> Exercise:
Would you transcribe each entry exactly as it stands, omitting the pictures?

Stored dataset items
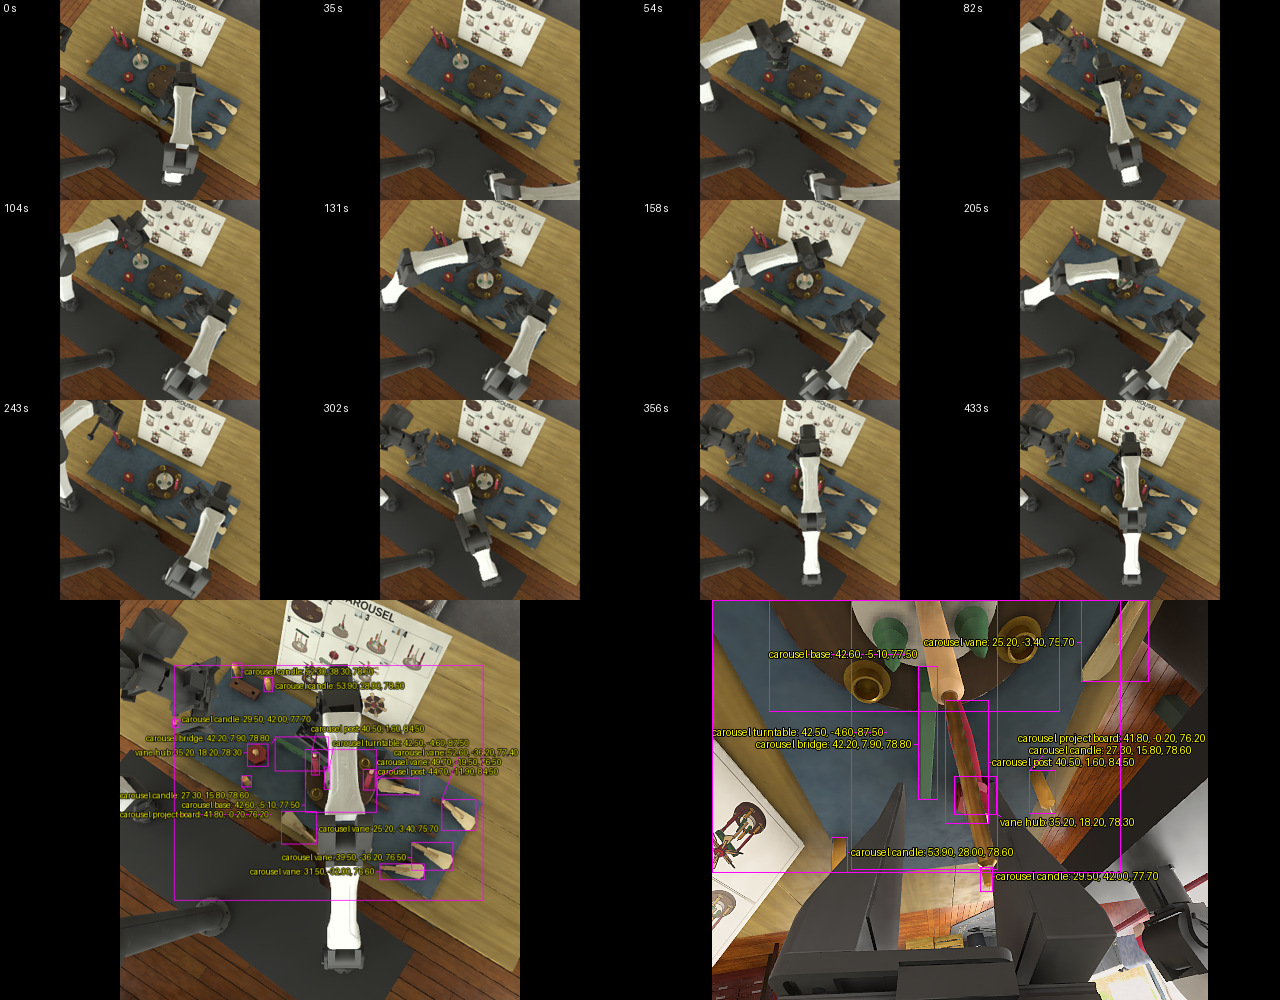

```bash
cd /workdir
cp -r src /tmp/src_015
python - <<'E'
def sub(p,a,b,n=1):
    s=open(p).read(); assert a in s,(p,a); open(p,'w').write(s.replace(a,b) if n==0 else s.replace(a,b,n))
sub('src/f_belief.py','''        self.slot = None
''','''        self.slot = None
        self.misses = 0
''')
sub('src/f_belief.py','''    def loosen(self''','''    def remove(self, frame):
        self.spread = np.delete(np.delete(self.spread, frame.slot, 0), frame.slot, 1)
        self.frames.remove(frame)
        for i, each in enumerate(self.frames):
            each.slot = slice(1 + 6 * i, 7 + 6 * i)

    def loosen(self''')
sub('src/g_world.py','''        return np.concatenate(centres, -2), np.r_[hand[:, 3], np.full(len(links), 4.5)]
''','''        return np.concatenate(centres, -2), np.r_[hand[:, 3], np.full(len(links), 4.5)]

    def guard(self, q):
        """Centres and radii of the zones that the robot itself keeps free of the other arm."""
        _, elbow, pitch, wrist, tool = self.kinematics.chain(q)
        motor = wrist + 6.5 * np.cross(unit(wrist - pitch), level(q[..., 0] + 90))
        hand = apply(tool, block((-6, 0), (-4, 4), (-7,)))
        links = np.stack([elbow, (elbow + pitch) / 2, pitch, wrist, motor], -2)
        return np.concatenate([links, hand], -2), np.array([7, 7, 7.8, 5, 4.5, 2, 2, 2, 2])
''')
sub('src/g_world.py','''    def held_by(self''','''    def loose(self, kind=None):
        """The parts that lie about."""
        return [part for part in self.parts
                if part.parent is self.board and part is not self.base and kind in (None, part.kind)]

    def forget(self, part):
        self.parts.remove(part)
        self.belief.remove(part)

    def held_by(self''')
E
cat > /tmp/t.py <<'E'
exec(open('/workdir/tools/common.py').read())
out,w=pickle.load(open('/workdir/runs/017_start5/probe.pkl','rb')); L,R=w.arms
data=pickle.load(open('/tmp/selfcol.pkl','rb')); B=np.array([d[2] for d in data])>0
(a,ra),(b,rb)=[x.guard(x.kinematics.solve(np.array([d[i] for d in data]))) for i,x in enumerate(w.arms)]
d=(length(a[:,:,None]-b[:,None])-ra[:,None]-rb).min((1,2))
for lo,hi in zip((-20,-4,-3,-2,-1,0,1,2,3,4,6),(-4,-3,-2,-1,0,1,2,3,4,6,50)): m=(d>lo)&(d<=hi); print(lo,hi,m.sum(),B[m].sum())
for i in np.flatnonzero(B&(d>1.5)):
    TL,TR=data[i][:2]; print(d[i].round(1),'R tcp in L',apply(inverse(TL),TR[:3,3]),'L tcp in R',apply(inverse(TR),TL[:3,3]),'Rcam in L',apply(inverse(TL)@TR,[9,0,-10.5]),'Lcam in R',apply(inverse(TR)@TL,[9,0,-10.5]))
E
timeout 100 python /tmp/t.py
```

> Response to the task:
```bash
cd /workdir
cp -r src /tmp/src_015
python - <<'E'
def sub(p,a,b,n=1):
    s=open(p).read(); assert a in s,(p,a); open(p,'w').write(s.replace(a,b) if n==0 else s.replace(a,b,n))
sub('src/f_belief.py','''        self.slot = None
''','''        self.slot = None
        self.misses = 0
''')
sub('src/f_belief.py','''    def loosen(self''','''    def remove(self, frame):
        self.spread = np.delete(np.delete(self.spread, frame.slot, 0), frame.slot, 1)
        self.frames.remove(frame)
        for i, each in enumerate(self.frames):
            each.slot = slice(1 + 6 * i, 7 + 6 * i)

    def loosen(self''')
sub('src/g_world.py','''        return np.concatenate(centres, -2), np.r_[hand[:, 3], np.full(len(links), 4.5)]
''','''        return np.concatenate(centres, -2), np.r_[hand[:, 3], np.full(len(links), 4.5)]

    def guard(self, q):
        """Centres and radii of the zones that the robot itself keeps free of the other arm."""
        _, elbow, pitch, wrist, tool = self.kinematics.chain(q)
        motor = wrist + 6.5 * np.cross(unit(wrist - pitch), level(q[..., 0] + 90))
        hand = apply(tool, block((-6, 0), (-4, 4), (-7,)))
        links = np.stack([elbow, (elbow + pitch) / 2, pitch, wrist, motor], -2)
        return np.concatenate([links, hand], -2), np.array([7, 7, 7.8, 5, 4.5, 2, 2, 2, 2])
''')
sub('src/g_world.py','''    def held_by(self''','''    def loose(self, kind=None):
        """The parts that lie about."""
        return [part for part in self.parts
                if part.parent is self.board and part is not self.base and kind in (None, part.kind)]

    def forget(self, part):
        self.parts.remove(part)
        self.belief.remove(part)

    def held_by(self''')
E
cat > /tmp/t.py <<'E'
exec(open('/workdir/tools/common.py').read())
out,w=pickle.load(open('/workdir/runs/017_start5/probe.pkl','rb')); L,R=w.arms
data=pickle.load(open('/tmp/selfcol.pkl','rb')); B=np.array([d[2] for d in data])>0
(a,ra),(b,rb)=[x.guard(x.kinematics.solve(np.array([d[i] for d in data]))) for i,x in enumerate(w.arms)]
d=(length(a[:,:,None]-b[:,None])-ra[:,None]-rb).min((1,2))
for lo,hi in zip((-20,-4,-3,-2,-1,0,1,2,3,4,6),(-4,-3,-2,-1,0,1,2,3,4,6,50)): m=(d>lo)&(d<=hi); print(lo,hi,m.sum(),B[m].sum())
for i in np.flatnonzero(B&(d>1.5)):
    TL,TR=data[i][:2]; print(d[i].round(1),'R tcp in L',apply(inverse(TL),TR[:3,3]),'L tcp in R',apply(inverse(TR),TL[:3,3]),'Rcam in L',apply(inverse(TL)@TR,[9,0,-10.5]),'Lcam in R',apply(inverse(TR)@TL,[9,0,-10.5]))
E
timeout 100 python /tmp/t.py
```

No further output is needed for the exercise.